THE MOON HAD JUST CLEARED THE HORIZON OVER SOUTH Africa’s Balule Nature Reserve one night in late September when 22-year-old Leitah Mkhabele heard the sound of poachers crashing through the underbrush. They must have clipped a hole in the fence, thought Mkhabele, as she and her patrolling partner, 24-year-old Nkateko Mzimba, crept closer. Mzimba radioed to base for backup. The noise alerted the men, who turned in their direction. Mkhabele raised her weapon—a canister of pepper spray—then paused. In the dark, she couldn’t tell what was slung over the first man’s shoulder. Was it a gun, or a coil of wire to set a snare? She did a quick calculation. If it was a gun, she might be shot before the poacher got within range of her pepper spray. So she ran.

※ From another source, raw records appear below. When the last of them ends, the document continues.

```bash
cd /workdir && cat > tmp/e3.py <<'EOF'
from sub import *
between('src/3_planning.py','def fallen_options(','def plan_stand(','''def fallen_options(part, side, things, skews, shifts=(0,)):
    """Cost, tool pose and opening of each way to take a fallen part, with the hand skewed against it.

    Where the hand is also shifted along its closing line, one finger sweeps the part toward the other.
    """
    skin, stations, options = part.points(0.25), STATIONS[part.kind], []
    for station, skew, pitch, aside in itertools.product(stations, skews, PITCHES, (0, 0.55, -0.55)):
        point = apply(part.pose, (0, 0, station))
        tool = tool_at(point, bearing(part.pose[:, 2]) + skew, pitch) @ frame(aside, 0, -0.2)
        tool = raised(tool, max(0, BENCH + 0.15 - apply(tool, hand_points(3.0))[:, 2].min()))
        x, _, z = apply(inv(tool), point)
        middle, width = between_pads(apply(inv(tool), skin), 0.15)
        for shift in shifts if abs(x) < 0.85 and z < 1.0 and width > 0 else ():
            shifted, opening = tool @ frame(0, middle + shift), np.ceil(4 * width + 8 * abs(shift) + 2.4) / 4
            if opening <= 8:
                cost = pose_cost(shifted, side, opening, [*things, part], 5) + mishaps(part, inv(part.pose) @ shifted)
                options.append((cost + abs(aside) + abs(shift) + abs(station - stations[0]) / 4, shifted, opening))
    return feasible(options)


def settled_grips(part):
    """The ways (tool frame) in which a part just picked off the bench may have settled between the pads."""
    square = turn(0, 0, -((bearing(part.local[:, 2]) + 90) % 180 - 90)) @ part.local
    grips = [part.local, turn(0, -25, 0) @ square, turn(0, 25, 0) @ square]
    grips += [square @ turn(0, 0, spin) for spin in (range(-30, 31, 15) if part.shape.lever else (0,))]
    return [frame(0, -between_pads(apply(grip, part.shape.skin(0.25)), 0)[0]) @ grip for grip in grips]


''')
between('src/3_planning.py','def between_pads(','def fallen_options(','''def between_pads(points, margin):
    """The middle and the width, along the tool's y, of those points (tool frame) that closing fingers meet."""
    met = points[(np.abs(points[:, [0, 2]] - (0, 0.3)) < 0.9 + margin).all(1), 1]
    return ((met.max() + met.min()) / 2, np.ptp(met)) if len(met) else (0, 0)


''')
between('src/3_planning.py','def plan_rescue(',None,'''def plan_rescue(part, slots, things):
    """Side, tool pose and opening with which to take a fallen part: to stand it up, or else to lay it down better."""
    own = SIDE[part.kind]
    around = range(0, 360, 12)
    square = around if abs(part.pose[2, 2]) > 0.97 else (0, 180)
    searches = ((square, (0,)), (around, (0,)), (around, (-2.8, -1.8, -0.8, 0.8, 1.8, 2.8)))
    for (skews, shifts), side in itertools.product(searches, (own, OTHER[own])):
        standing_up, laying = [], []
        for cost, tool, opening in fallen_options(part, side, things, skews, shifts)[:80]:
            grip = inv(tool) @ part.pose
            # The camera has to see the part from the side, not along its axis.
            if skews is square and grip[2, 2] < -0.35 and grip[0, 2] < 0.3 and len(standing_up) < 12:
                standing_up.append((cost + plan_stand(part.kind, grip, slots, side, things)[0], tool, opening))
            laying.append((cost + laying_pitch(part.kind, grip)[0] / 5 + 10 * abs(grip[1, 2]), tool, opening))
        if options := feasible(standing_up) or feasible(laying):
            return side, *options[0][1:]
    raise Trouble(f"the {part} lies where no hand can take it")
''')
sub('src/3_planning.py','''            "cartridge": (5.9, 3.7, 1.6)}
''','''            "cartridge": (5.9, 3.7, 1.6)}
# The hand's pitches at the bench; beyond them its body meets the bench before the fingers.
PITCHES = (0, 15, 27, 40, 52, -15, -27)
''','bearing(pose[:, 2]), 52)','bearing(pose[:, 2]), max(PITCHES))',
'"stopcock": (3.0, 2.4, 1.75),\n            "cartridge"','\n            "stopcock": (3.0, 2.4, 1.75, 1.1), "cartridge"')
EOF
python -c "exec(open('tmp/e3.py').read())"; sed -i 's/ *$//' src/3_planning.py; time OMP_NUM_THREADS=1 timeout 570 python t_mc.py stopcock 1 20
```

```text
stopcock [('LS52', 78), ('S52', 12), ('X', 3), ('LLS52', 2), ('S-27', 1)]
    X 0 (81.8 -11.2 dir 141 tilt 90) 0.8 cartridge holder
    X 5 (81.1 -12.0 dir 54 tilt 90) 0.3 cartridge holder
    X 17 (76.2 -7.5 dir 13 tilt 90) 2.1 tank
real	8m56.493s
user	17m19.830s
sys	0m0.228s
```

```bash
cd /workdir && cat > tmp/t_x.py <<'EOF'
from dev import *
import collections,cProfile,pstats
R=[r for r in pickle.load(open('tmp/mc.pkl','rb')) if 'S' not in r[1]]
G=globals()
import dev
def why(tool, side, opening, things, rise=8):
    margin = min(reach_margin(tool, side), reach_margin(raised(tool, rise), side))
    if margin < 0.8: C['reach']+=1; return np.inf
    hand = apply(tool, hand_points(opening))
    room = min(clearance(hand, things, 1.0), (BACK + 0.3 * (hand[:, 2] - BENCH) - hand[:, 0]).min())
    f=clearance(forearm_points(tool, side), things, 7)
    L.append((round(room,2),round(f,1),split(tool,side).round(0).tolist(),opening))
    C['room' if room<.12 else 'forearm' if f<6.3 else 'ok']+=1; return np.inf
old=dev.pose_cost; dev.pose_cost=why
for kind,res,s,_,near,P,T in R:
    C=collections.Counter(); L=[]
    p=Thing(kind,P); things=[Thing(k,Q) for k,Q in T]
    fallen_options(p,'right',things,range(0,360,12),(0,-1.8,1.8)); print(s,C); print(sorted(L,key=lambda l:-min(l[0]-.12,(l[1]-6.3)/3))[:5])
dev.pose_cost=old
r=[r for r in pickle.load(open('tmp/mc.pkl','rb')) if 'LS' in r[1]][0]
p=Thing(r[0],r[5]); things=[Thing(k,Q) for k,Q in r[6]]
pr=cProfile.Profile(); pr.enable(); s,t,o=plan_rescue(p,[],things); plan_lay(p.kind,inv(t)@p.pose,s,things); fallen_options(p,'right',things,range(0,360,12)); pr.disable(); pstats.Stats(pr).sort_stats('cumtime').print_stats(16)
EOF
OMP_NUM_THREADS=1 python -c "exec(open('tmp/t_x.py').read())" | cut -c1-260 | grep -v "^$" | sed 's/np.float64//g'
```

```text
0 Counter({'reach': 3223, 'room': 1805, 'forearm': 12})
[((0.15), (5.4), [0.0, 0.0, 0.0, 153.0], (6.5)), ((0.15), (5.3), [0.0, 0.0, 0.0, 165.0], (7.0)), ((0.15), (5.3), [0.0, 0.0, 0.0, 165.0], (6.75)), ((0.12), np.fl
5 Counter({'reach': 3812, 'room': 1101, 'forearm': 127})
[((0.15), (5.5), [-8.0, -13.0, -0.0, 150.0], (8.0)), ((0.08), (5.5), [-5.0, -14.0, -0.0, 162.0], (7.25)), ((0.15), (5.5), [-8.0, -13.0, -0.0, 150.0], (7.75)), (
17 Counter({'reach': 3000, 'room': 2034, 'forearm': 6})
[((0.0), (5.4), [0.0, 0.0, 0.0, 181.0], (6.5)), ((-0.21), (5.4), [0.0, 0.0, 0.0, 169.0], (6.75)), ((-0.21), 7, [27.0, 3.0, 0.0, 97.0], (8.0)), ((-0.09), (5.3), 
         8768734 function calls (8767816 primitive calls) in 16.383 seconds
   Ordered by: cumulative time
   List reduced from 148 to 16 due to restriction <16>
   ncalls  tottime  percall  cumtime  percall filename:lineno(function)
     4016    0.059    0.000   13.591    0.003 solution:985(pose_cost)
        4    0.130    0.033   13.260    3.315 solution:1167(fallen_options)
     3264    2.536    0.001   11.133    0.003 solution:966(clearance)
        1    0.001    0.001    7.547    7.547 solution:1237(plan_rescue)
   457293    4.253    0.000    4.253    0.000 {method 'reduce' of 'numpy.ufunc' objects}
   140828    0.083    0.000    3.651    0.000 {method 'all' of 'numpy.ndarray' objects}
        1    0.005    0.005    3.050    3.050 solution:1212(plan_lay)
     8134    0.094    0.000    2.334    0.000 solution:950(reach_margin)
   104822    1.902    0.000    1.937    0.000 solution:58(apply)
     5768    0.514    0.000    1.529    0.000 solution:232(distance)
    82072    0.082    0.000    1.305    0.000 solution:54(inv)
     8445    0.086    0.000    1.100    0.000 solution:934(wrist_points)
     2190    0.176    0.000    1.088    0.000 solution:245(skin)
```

The poachers fled before backup arrived. Mkhabele and Mzimba were frustrated that the trespassers had gotten away, but to their bosses, they did exactly what they were supposed to: they proved that the Black Mambas, a nearly all-women antipoaching unit created to protect the reserve’s rhinos, could keep poachers out of the park. Still, says Mkhabele, “It would have felt good to shoot the guys who keep trying to kill our rhinos.”
The Black Mambas represent one of the newest attempts to stem a poaching epidemic that threatens to cause the extinction of wild rhinos within a generation. By deploying women as scouts instead of men with guns, Balule warden and Black Mambas founder Craig Spencer has changed the rules in the ongoing war between commercial poachers and wildlife protectors.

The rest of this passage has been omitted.